ここ10数年ほどの間に、色々な啓蒙活動やTV広告から精神科や心療内科への敷居が低くなったことも有り、 精神科、心療内科のクリニックを受診する患者さんが増加している。 一方、精神科、心療内科のクリニックの開業も多くなったことは統計上でも示されている。 しかし精神科、心療内科クリニックの多くが患者さんで一杯になっているうえに、 最近は予約制にしているクリニックが増えてきており、当日の初診受付が出来なくなっている面もある。
現実、予約制でないクリニックでは患者さんが待合室から溢れ出し、 玄関の外で待っていたり、4~5時間待ってようやく診察を受けられたとか、 診察が終わったのが夜の11時を回っていたなどの話を聞く。 患者さんが納得行くまで話を聞いているので、一人当たりの診察時間が長くなる。 新患が入ればさらに時間がかかり、そのため積もり積もって4~5時間待ちという結果になる。 待っている患者さんも大変であるが、クリニックの医師も大変であろうし、陰で支えるスタッフは更に大変であろうと頭が下がる。

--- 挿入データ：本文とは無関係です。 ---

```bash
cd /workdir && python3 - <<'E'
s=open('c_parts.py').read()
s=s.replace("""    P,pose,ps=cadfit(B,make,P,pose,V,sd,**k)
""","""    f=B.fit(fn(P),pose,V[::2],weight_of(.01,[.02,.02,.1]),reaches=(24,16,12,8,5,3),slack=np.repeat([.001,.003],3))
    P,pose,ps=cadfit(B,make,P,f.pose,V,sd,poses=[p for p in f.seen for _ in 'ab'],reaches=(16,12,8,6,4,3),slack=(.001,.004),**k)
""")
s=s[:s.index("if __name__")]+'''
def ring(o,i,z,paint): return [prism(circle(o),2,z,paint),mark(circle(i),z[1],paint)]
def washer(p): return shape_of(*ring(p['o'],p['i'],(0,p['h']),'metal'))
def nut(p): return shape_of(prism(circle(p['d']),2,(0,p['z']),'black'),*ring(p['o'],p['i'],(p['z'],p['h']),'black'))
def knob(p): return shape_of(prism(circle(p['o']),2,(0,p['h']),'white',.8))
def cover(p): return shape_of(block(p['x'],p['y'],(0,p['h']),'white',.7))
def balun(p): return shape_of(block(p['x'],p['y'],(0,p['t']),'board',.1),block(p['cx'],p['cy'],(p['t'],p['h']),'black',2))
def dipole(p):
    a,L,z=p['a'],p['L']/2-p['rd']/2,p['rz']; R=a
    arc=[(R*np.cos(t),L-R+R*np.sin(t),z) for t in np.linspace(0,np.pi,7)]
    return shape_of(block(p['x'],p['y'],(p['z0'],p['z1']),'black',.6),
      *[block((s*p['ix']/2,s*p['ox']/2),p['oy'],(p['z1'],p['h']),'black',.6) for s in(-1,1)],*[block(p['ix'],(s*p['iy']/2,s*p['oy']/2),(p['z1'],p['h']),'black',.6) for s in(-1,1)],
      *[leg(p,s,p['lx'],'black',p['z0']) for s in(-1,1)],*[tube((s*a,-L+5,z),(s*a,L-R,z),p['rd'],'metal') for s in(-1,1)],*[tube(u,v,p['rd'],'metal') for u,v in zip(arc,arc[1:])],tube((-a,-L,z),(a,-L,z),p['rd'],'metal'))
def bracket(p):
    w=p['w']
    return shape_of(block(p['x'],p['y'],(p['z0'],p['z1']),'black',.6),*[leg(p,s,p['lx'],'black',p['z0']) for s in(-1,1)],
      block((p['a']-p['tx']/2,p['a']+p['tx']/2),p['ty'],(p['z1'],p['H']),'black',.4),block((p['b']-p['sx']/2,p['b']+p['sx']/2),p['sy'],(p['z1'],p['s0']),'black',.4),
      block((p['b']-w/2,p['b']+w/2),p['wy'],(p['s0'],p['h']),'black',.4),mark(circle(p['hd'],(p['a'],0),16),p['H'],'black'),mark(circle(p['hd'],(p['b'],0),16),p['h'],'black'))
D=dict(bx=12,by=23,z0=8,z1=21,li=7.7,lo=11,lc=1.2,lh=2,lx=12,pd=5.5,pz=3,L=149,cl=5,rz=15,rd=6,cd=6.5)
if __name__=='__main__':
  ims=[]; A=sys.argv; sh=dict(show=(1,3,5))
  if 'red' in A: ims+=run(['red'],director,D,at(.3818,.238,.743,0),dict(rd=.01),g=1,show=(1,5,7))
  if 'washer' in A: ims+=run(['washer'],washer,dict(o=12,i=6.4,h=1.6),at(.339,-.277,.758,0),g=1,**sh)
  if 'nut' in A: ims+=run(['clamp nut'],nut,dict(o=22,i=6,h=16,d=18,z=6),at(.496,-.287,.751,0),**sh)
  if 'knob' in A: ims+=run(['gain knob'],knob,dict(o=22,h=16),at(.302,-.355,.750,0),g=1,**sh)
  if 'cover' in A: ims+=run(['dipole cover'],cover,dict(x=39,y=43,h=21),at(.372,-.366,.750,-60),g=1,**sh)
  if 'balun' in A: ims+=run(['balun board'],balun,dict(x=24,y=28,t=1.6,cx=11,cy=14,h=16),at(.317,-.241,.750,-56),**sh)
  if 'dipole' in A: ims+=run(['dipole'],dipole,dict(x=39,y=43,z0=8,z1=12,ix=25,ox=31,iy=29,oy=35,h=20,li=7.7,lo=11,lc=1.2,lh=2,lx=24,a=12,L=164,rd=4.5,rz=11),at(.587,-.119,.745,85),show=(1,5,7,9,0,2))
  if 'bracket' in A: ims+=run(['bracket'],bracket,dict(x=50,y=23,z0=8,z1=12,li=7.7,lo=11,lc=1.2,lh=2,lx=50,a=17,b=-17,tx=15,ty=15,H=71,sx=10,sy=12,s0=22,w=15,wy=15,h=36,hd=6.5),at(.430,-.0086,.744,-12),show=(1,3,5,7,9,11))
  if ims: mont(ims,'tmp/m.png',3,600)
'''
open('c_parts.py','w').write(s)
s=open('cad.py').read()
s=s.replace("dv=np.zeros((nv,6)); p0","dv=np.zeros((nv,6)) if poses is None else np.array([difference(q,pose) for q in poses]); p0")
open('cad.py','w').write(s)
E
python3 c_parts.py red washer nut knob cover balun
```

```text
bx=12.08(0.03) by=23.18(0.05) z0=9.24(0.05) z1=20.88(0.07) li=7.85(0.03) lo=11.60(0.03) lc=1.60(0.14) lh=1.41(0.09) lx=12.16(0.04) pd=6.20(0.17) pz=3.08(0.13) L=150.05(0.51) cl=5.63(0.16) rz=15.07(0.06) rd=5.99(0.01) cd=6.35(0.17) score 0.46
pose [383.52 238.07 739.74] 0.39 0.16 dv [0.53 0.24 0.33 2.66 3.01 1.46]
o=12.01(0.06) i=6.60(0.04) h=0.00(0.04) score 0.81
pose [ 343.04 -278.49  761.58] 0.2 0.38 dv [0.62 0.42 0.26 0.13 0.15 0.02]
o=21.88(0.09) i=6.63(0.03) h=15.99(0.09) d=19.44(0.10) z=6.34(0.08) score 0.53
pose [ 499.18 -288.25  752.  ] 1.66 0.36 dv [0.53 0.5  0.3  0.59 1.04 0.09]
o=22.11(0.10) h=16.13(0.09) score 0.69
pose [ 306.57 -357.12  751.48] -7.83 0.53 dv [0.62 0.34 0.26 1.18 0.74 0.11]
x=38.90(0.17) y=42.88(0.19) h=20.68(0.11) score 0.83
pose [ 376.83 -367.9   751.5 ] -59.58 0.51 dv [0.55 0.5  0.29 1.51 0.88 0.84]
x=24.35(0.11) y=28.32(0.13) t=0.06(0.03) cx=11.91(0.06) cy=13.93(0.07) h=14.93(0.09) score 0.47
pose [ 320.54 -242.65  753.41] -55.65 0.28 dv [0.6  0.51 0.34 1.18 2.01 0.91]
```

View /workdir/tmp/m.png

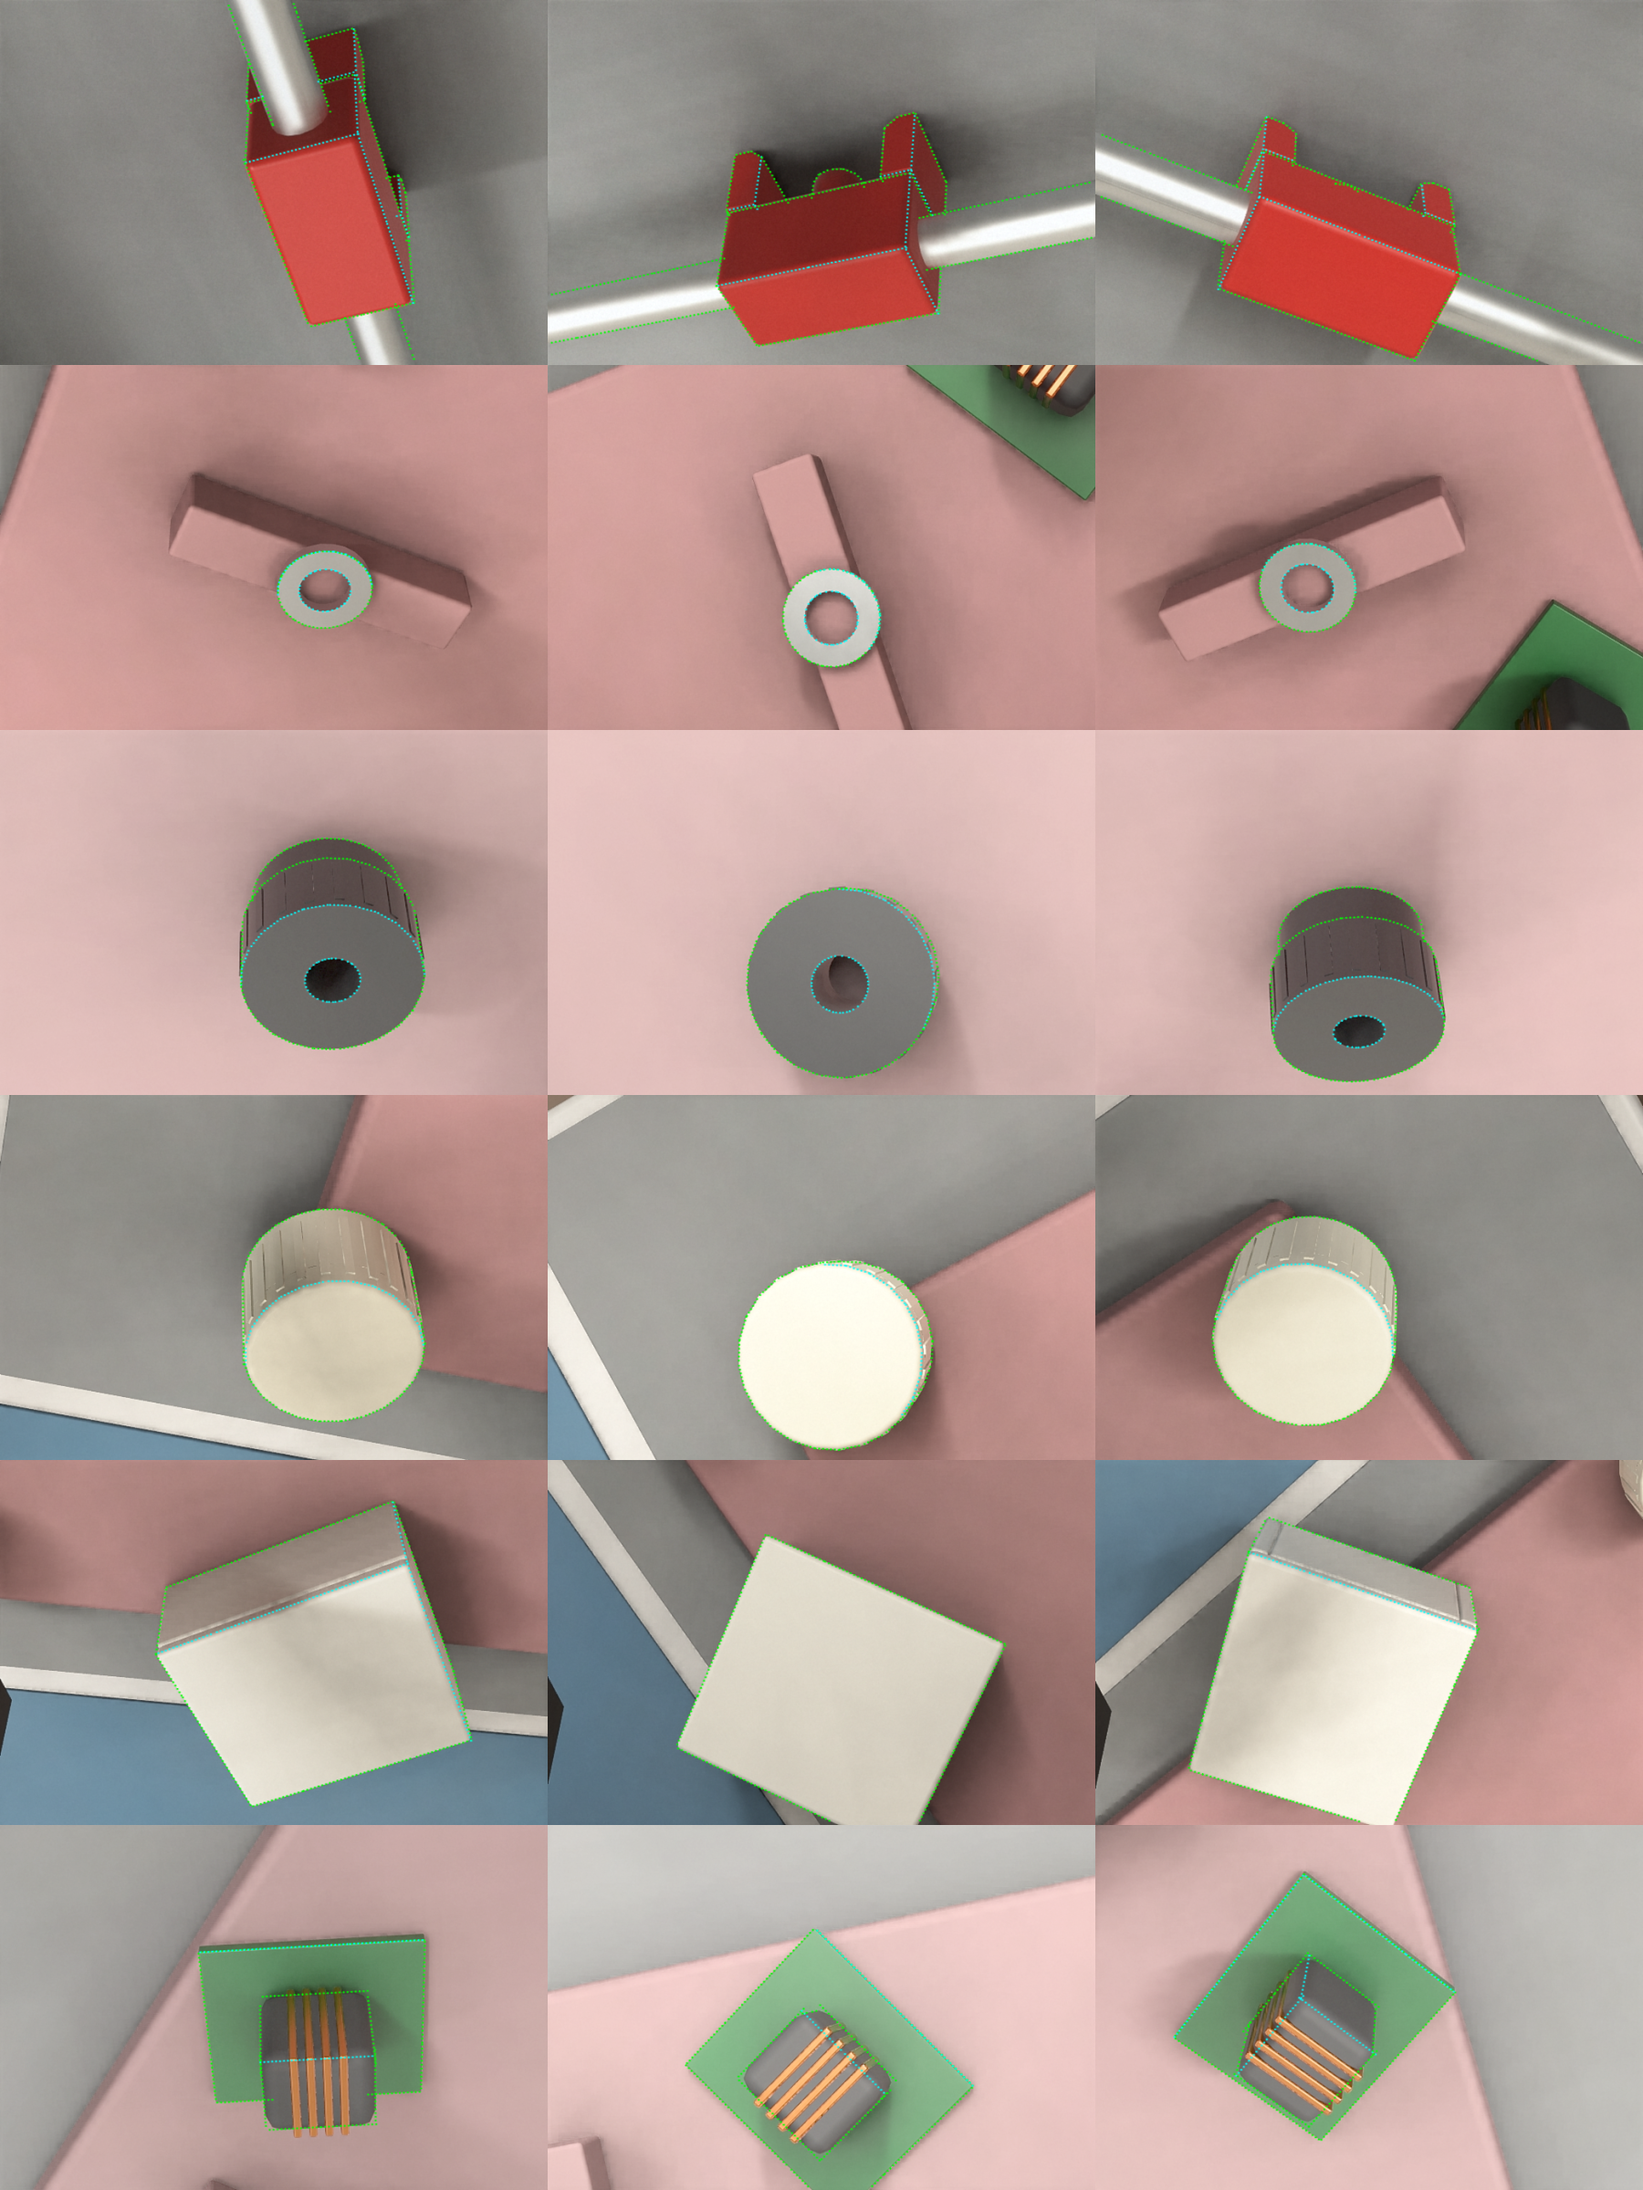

これらのことを考えると、予約制が良いのか、予約制でないほうが良いのか一概には言えず、 予約時間に来院した患者さんを待たせることなく診察するか、 苦しがっている初めての患者さんを受けるかのジレンマに陥り、色々考えつつ解決法が見つからないまま「次の方、 どうぞ…」と声をかけ、日常の診察が続いていく。

春とは名ばかりで、外は雪であった。